How slow can I go?

Sydney (and much of Australia) has been baking in heatwave conditions for weeks now, and it’s starting to affect everyone, not just those like me who wilt like a daisy at the mere thought of summer. I’ve taken to living like a mole, with doors and windows closed tight, blinds drawn to keep out the hot sun and the aircon running day and night, apart from the odd few hours when it’s a bearable temperature and humidity!

I now suspect that my brain capacity has shrunk to that of a mole, as I struggle to deal with the weather as well as the discovery that I may not be able to continue my 30 years love affair with quilt making and, therefor, my decade-long donations to Reach Out Nepal, first of quilts for all the children we support and, more recently, of proceeds from the sale of quilts.

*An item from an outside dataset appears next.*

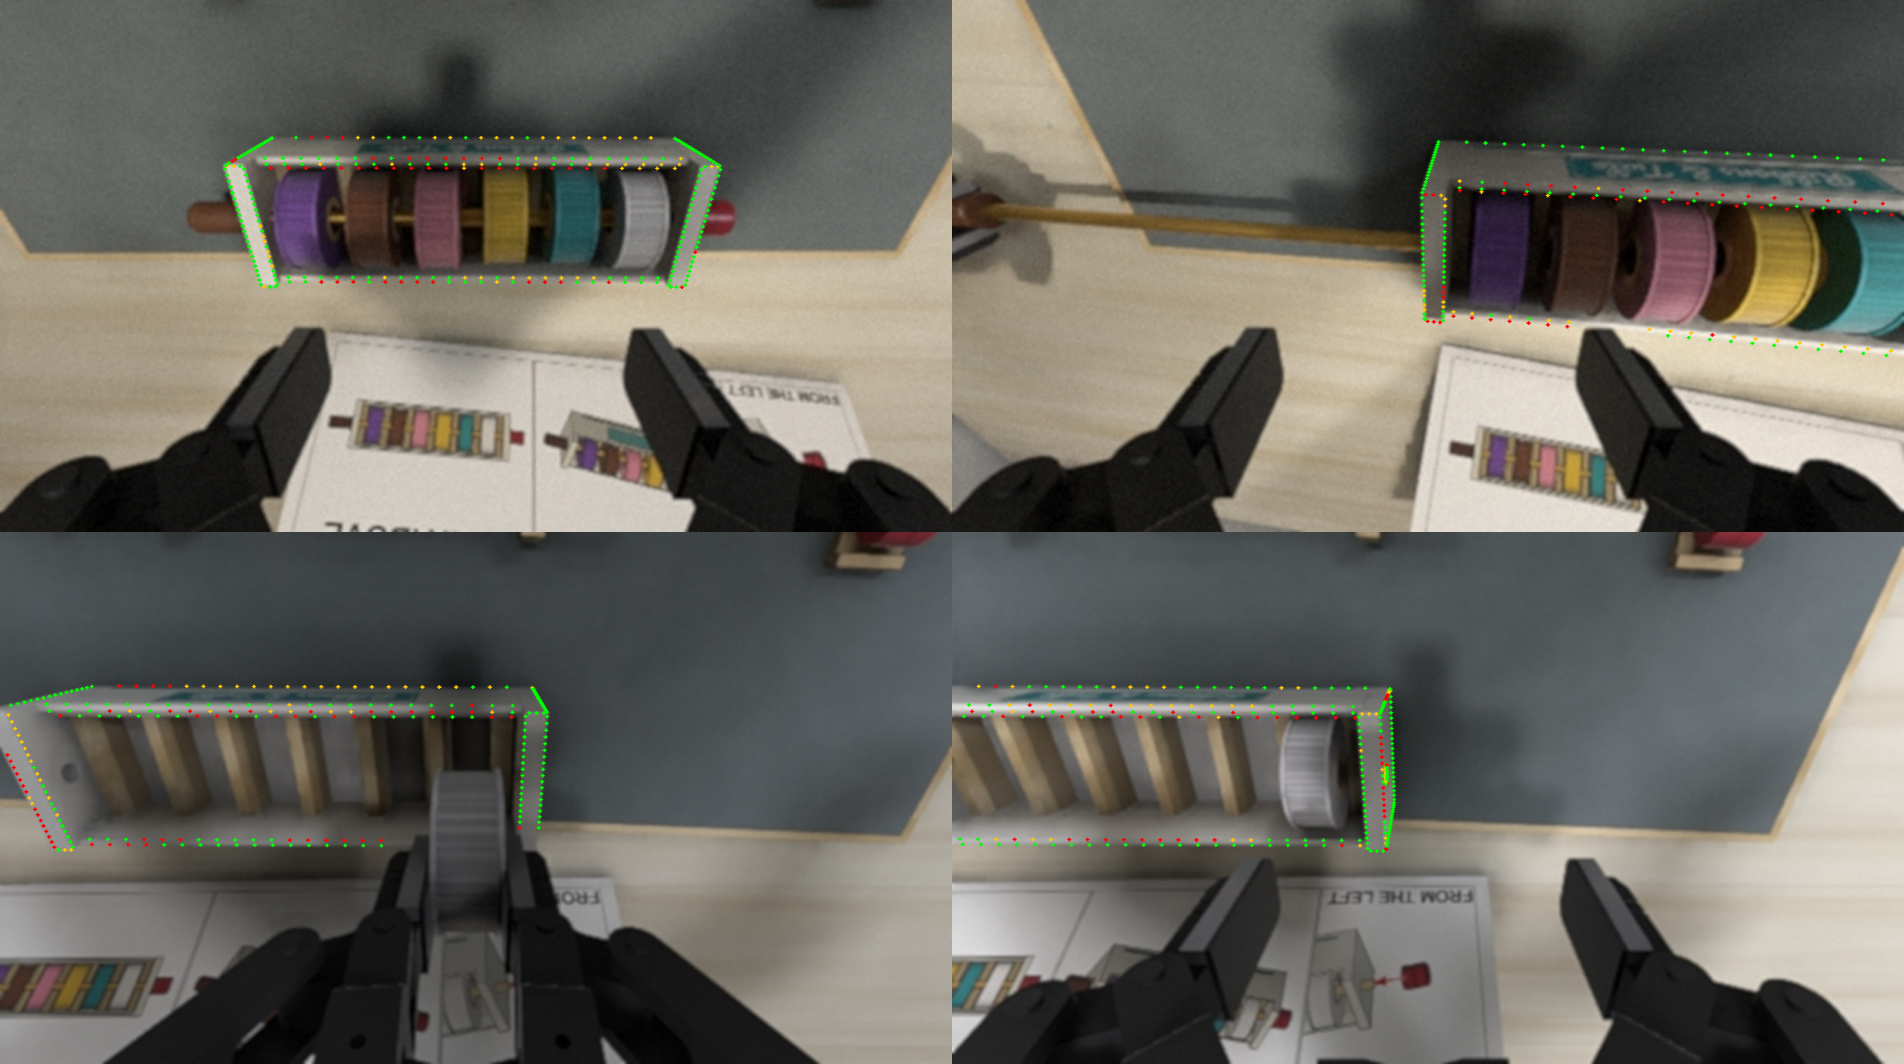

I have recently had three quilts commercially quilted, then did a small one myself — what an unmitigated disaster, no adequate control when free motion quilting, resulting in something I will give to a homeless shelter, as well as a week of extreme pain. The next quilt I have ended up sticking to quilting in straight lines with my trusty walking foot, not the best option for an otherwise lovely quilt. I will be relying on friends to help finish the rest of my quilts, then my life in quilts will most likely come to an end. Although I can piece either by hand or machine, if I’m unable to quilt them, there’s no point. I hope I’ll be able to continue sewing ‘shields’ for Days For Girls, a worldwide organisation that provides sanitary packs for girls in developing countries, thus enabling them to attend school, etc. during menstruation. That will at least help in using up my fabric stash and my time in a worthwhile way!

How come? My body is now calling the shots and machine quilting has had an unacceptable effect on my shoulder, arm and back, since I returned to my machine to quilt the pile of waiting quilts. The total shoulder replacement surgery that I had 11 months ago evidently involved the destruction of my rotator cuff and some tendons/muscles/ligaments (now unsure which) that enable movement and control. The long-lasting pain caused by a session of machine quilting has too big an effect on my ability to function in my everyday life, and there is no physical treatment that will return my arm to its previous level of strength and movement.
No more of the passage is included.